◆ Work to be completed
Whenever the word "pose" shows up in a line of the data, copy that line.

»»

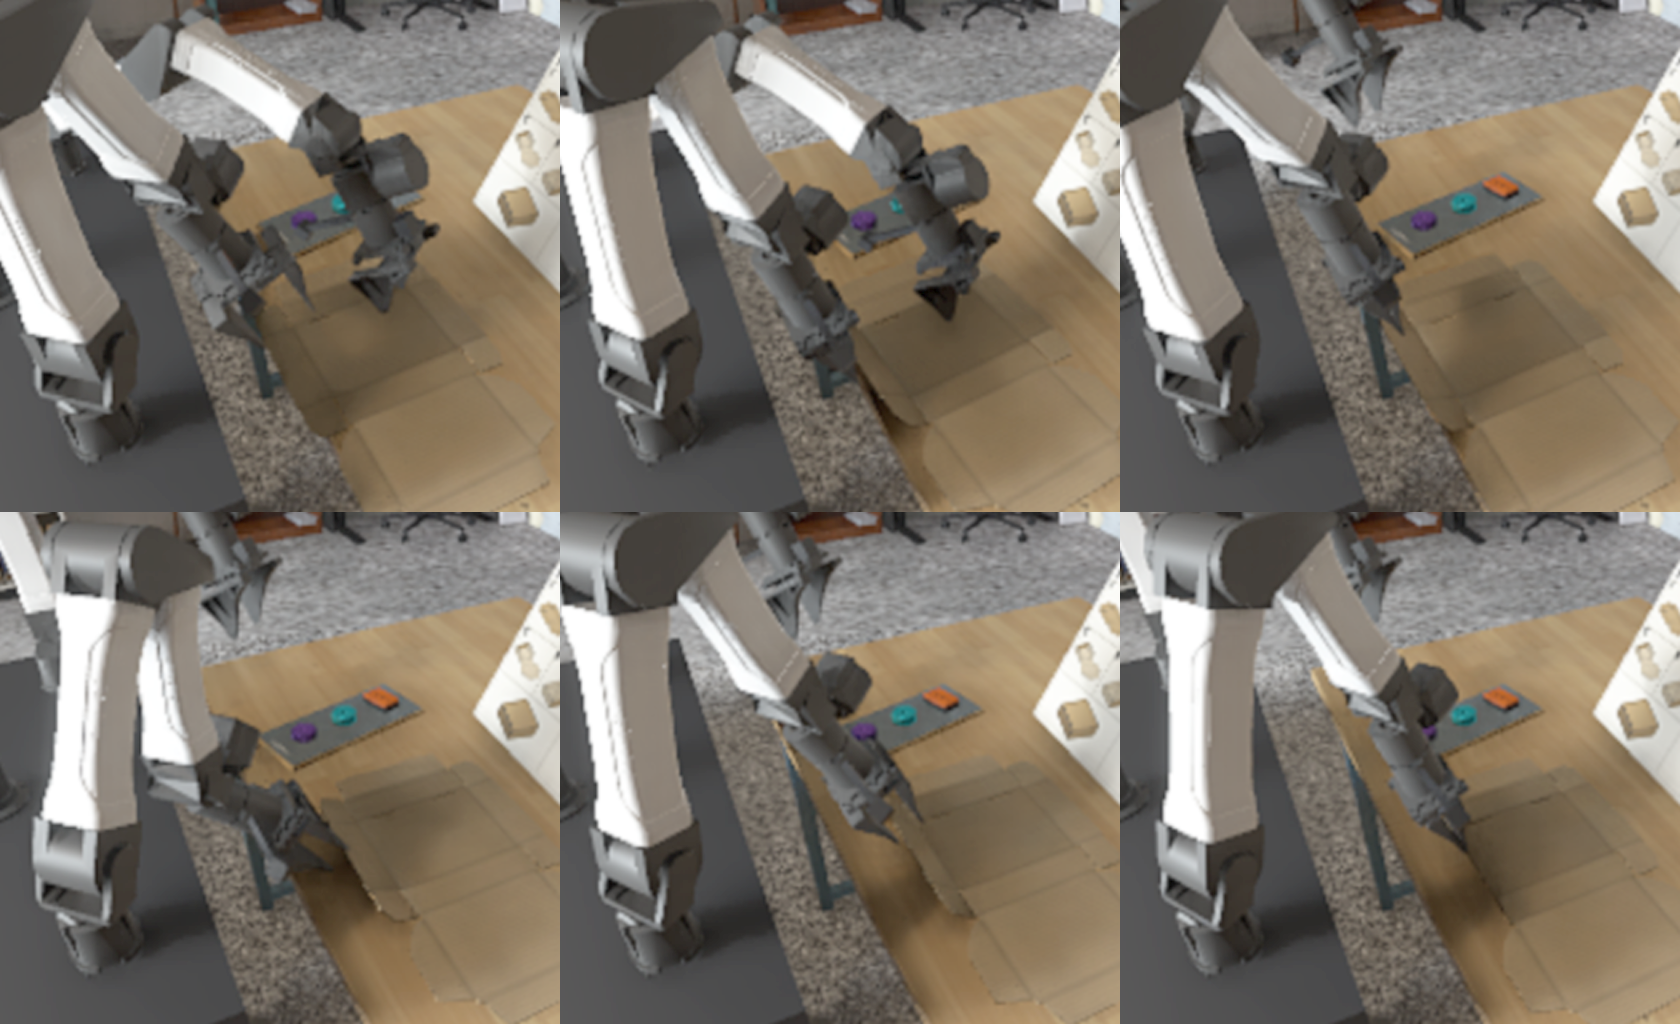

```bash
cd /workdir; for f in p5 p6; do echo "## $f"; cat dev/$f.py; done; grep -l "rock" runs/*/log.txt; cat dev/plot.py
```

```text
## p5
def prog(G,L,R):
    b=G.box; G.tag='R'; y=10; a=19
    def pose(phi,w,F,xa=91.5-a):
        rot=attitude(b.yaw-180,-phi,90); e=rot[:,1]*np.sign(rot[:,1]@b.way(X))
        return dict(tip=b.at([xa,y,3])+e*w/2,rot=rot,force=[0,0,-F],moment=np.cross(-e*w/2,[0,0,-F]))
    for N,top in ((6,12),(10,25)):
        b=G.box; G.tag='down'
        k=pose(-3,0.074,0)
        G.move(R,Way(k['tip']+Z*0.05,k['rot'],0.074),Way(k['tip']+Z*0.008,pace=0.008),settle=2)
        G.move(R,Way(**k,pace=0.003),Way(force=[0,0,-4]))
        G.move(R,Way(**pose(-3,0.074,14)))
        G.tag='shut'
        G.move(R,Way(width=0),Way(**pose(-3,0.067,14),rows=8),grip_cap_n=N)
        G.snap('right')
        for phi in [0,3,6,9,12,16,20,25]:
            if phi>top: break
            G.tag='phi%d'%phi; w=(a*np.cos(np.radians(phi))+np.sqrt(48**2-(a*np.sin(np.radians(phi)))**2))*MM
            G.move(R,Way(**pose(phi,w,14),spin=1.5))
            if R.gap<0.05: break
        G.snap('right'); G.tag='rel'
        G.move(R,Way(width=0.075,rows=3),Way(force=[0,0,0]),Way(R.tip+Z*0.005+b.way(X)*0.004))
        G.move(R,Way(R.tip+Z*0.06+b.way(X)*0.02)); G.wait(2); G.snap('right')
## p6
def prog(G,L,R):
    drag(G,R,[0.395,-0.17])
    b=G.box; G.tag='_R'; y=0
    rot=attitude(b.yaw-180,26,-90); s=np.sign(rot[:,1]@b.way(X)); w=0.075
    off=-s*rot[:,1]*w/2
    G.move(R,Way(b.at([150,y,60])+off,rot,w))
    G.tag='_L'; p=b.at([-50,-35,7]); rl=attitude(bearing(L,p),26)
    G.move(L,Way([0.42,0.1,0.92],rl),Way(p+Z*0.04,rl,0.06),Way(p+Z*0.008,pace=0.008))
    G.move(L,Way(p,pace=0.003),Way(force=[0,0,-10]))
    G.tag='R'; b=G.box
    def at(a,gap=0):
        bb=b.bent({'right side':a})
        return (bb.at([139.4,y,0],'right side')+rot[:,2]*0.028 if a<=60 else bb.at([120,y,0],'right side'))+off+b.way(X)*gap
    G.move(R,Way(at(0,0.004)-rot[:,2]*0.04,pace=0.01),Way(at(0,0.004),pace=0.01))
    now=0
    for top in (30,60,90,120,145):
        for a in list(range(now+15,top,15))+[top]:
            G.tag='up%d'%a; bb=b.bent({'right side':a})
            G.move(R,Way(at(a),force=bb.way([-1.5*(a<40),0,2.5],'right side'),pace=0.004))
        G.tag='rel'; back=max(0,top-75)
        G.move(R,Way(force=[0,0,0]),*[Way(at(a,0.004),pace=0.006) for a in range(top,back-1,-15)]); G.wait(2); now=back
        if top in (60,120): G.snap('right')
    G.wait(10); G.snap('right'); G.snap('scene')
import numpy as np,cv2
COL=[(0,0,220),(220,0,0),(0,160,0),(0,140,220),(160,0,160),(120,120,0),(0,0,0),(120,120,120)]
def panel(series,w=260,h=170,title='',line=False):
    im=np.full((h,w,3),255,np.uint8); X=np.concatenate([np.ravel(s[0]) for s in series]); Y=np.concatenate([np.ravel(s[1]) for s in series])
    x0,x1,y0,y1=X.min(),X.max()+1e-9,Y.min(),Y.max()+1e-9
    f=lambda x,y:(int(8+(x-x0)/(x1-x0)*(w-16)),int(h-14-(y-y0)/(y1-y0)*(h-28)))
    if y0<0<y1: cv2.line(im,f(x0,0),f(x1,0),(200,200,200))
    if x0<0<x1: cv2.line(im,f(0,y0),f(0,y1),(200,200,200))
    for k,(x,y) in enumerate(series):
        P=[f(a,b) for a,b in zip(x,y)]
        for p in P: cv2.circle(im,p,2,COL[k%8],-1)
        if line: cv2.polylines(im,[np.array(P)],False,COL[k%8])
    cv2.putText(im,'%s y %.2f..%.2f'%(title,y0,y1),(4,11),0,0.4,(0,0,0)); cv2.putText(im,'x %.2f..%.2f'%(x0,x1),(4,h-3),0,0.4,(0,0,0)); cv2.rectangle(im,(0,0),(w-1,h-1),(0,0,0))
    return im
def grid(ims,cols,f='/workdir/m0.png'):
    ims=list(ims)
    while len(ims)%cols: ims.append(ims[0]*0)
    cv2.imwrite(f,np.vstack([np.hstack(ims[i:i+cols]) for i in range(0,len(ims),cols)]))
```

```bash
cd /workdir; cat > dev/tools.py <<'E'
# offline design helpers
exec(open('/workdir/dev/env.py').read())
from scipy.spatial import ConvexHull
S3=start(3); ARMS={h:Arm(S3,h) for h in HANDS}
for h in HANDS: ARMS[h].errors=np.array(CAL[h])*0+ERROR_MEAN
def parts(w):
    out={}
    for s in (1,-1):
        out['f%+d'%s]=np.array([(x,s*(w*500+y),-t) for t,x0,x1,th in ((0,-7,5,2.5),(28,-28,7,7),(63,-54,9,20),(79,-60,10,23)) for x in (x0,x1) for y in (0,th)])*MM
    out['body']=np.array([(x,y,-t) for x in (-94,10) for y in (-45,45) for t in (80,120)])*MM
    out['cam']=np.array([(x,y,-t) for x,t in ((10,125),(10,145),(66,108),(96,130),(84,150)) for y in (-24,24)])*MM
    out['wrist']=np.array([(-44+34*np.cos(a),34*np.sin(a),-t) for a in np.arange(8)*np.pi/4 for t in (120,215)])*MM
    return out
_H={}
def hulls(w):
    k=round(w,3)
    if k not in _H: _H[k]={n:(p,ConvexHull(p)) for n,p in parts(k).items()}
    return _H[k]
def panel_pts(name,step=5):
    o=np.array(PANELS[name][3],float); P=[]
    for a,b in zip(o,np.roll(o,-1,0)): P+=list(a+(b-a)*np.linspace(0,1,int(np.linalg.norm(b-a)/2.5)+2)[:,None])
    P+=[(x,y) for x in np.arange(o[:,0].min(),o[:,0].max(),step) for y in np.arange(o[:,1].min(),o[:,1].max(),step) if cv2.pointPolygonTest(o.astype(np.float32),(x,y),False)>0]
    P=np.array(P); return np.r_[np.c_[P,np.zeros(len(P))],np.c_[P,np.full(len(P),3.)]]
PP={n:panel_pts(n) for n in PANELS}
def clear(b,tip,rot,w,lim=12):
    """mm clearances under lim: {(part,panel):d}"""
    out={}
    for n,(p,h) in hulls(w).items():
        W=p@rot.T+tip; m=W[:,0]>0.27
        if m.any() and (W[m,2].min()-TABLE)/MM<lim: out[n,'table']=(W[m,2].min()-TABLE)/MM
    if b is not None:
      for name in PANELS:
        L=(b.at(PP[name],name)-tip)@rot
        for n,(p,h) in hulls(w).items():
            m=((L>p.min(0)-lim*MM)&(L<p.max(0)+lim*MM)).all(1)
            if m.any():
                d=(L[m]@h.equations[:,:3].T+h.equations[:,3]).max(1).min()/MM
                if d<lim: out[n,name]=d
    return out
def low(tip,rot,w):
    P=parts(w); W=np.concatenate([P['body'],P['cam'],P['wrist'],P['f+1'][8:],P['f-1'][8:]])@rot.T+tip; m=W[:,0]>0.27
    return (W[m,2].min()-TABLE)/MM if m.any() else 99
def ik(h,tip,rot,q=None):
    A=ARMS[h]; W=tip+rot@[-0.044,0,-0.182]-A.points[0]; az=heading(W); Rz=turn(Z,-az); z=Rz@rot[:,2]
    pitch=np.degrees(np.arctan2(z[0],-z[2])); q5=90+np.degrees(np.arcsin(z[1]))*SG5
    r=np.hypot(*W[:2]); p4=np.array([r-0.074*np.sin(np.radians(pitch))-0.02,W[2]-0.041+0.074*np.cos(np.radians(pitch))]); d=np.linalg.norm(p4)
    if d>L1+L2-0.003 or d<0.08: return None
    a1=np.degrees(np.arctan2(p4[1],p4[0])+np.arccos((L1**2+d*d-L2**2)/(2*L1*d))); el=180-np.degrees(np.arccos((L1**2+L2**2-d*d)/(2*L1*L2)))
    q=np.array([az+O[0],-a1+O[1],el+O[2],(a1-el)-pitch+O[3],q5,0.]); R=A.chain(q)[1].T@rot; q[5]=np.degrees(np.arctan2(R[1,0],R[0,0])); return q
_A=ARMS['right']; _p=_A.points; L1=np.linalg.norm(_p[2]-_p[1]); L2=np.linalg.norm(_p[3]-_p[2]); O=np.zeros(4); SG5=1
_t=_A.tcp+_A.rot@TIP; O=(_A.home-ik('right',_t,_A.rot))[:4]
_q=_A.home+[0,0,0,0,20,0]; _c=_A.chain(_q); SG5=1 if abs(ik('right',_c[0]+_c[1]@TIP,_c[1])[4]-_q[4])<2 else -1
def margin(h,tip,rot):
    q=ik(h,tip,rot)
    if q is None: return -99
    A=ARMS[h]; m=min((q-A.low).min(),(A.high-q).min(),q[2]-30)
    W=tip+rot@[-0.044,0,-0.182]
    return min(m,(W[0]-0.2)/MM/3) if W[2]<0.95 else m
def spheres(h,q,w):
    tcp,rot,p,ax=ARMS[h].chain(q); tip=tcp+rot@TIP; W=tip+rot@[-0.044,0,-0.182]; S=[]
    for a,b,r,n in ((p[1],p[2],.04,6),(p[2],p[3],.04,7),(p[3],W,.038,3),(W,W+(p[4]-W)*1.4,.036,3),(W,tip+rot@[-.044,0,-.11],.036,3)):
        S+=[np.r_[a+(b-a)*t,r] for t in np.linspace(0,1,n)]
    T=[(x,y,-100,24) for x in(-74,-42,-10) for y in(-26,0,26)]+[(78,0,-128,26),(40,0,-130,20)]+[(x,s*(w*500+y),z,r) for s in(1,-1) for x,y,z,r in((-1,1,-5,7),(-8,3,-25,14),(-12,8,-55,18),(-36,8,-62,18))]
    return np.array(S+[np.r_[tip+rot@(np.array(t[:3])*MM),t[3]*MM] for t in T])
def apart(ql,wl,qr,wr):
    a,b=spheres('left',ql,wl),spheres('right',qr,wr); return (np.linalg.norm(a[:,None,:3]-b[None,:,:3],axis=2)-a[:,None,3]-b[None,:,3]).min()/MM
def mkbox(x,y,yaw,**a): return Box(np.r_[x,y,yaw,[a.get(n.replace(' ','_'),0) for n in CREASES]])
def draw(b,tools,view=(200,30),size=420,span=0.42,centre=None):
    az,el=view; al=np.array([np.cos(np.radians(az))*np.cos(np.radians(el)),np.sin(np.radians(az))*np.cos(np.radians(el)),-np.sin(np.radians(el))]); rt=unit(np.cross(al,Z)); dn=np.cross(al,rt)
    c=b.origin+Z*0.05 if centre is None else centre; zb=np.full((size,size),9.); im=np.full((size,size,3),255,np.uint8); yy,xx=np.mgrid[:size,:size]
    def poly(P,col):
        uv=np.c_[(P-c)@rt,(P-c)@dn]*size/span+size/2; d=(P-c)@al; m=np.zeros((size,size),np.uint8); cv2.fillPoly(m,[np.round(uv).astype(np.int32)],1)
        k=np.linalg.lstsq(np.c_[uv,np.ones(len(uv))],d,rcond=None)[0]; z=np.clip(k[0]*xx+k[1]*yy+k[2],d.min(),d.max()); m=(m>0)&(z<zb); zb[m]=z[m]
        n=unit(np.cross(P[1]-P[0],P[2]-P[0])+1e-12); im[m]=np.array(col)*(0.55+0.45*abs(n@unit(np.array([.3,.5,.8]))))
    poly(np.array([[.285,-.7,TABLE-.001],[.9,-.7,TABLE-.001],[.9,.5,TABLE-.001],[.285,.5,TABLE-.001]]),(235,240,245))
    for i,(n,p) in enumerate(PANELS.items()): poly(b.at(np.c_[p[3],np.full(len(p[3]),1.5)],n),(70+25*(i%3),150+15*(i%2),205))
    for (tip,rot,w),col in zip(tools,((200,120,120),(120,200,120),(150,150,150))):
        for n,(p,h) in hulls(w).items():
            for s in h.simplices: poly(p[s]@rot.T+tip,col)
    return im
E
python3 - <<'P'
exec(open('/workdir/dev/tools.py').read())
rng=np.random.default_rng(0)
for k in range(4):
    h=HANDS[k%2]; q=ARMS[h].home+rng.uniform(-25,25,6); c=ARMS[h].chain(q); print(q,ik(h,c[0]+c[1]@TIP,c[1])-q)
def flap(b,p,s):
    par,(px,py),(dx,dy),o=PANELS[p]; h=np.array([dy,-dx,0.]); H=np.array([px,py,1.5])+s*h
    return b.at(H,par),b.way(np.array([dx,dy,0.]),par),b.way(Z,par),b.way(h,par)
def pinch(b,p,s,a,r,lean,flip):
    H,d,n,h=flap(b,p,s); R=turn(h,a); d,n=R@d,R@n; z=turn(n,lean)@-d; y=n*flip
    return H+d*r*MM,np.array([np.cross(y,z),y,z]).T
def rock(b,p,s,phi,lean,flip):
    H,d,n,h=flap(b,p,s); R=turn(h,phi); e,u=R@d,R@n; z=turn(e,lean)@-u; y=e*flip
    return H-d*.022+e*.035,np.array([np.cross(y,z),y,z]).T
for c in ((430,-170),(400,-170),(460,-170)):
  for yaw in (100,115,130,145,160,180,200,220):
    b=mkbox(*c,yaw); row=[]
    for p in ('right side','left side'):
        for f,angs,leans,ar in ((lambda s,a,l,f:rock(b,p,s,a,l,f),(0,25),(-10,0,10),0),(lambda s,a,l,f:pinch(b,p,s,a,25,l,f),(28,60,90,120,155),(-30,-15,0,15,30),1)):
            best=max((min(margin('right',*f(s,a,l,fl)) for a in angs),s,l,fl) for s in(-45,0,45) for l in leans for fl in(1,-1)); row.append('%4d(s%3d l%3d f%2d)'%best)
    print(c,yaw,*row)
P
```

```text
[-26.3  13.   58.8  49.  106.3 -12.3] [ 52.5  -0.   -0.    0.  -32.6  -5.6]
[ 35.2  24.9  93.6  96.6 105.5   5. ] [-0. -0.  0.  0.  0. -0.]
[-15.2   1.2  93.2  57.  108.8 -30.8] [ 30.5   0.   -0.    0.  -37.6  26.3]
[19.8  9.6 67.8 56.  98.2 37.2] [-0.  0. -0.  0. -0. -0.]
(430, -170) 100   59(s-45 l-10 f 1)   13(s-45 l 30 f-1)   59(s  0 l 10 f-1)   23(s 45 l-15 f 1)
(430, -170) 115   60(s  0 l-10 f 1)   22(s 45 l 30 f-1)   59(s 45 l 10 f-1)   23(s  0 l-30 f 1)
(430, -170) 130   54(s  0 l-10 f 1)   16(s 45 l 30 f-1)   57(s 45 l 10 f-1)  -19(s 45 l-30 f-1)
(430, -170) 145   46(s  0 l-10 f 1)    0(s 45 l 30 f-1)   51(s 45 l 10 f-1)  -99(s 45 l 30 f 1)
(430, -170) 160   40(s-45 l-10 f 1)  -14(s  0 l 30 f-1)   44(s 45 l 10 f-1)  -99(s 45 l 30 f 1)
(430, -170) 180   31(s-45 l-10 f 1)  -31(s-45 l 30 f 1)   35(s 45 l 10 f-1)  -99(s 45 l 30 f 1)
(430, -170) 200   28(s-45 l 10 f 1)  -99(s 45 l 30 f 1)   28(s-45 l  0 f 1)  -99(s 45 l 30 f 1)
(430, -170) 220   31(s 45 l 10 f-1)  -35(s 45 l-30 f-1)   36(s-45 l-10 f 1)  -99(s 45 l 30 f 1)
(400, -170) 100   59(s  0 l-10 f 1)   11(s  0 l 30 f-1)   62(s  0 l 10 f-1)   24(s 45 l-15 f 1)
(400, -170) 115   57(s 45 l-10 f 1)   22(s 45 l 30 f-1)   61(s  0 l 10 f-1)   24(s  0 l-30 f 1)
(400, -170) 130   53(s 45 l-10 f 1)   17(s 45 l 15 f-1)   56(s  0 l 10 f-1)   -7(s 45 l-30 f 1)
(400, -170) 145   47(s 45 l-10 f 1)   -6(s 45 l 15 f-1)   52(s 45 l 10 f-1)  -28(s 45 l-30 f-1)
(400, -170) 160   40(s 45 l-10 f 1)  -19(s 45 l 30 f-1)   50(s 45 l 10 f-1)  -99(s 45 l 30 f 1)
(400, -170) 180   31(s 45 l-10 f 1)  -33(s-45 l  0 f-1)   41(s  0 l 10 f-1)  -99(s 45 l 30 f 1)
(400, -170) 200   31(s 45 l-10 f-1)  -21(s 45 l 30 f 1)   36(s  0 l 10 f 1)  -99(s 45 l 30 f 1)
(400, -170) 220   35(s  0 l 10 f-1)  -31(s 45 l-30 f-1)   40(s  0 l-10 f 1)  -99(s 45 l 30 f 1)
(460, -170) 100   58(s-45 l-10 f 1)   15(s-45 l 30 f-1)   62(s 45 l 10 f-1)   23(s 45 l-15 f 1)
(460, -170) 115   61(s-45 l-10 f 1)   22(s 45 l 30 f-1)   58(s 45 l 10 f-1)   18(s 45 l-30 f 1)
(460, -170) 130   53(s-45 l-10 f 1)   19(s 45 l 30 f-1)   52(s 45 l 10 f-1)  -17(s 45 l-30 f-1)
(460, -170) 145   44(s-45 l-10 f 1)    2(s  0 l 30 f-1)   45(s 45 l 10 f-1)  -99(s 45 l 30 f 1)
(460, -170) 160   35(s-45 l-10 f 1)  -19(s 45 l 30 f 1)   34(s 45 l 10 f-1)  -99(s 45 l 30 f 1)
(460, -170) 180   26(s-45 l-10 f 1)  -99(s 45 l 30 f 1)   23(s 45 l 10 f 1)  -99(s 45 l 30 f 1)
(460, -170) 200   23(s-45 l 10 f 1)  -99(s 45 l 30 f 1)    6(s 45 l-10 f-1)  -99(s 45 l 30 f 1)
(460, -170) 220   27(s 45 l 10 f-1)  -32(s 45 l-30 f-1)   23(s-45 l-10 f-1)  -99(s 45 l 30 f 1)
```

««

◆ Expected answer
    def pose(phi,w,F,xa=91.5-a):
        k=pose(-3,0.074,0)
        G.move(R,Way(**pose(-3,0.074,14)))
        G.move(R,Way(width=0),Way(**pose(-3,0.067,14),rows=8),grip_cap_n=N)
            G.move(R,Way(**pose(phi,w,14),spin=1.5))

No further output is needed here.